We assess the impairment of long-lived tangible and intangible assets including goodwill on an ongoing basis and whenever events or changes in circumstances indicate that the carrying value may not be recoverable. Should our assessment suggest impairment, we would determine recoverability based on an estimate of future undiscounted cash flows resulting from our use of the asset and its eventual disposition. Factors we consider that could trigger an impairment review include the following:

 

                    significant underperformance relative to expected historical or projected future operating results;

 

                    significant changes in the manner of our use of the acquired assets or the strategy for our overall business;

 

                    significant negative industry or economic trends; and

 

                    significant technological changes, which would render equipment and manufacturing process, obsolete.

 

We evaluate each of our reporting units with goodwill during the fourth quarter of each fiscal year or more frequently if impairment indicators arise.

 

Accounting for Income Taxes

 

As part of the process of preparing our consolidated financial statements, we are required to estimate our income taxes in each of the jurisdictions in which we operate.

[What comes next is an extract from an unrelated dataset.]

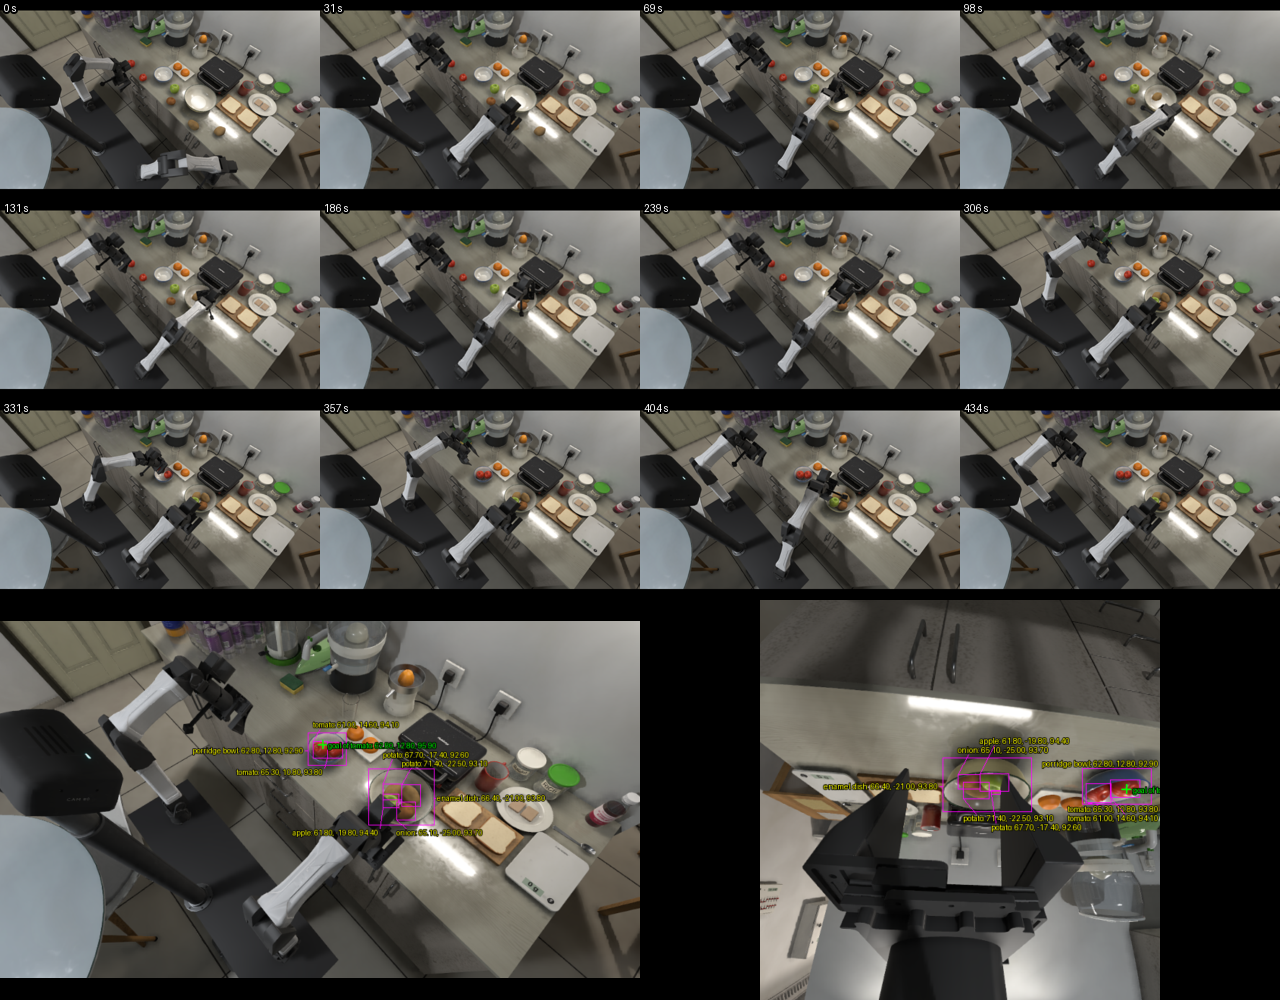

This process involves estimating our actual current tax exposure together with assessing temporary differences resulting from differing treatment of items, such as deferred revenue, for tax and accounting purposes. These differences result in deferred tax assets and liabilities, which are included within our consolidated balance sheet. We must then assess the likelihood that our deferred tax assets will be recovered from future taxable income. Expectations about future taxable income incorporate numerous assumptions about actions, elections and strategies to minimize income taxes in future years. Our ability to take such actions, make preferred elections and implement tax-planning strategies may be adversely impacted by enacted changes in tax laws and/or tax rates, as well as successful challenges by tax authorities resulting from differing interpretations of tax laws and regulations. In October 2004, the American Jobs Creation Act of 2004 was enacted. This Act repealed the tax code’s extraterritorial income (ETI) exclusion in response to the World Trade Organization’s challenge that the ETI exclusion was a prohibited tax subsidy. The repeal will be phased in through 2006. The Act replaced the ETI exclusion with a 9% domestic deduction for domestic production activities effective for APC’s 2005 tax year. The Act also provides for an elective tax-favored repatriation of offshore earnings, provided that the dividends are invested in the United States under a properly approved domestic reinvestment plan. The election to apply an 85% dividends-received deduction against cash dividends made by APC’s offshore subsidiaries can be made in either 2004 or 2005. We are currently reviewing the Act to determine its impact on APC.

 

APC is routinely under audit by federal, foreign, state, or local authorities in the areas of income taxes and the remittance of sales and use taxes. These audits include questioning the timing and amount of deductions, the nexus of income among various tax jurisdictions and compliance with federal, foreign, state, and local tax laws. In evaluating the exposure associated with various tax filing positions, we often accrue for probable exposures. To the extent APC were to prevail in matters for which accruals have been established or were to be required to pay amounts in excess of reserves, APC’s cash flows and effective tax rate in a given financial statement period could be materially affected.

 

To the extent we believe that recovery of deferred tax assets is not likely, we must establish a valuation allowance. To the extent we establish a valuation allowance or increase this allowance in a period, we must include an expense within the tax provision in the consolidated statements of income. Significant management judgment is required in determining our provision for income taxes, our deferred tax assets and liabilities and any valuation allowance recorded against our net deferred tax assets. At September 26, 2004 and December 31, 2003, we provided a valuation allowance on certain of our deferred tax assets, primarily consisting of net operating losses generated in 2001 through 2004 for the start up and continuing operations of Brazilian operations, because of uncertainty regarding their realizability. The valuation allowance is based on our estimates of taxable income by jurisdiction in which we operate and the period over which our deferred tax assets will be recoverable. In the event that actual results differ from these estimates or we adjust these estimates in future periods we may need to establish an additional valuation allowance which could materially impact our financial position and results of operations.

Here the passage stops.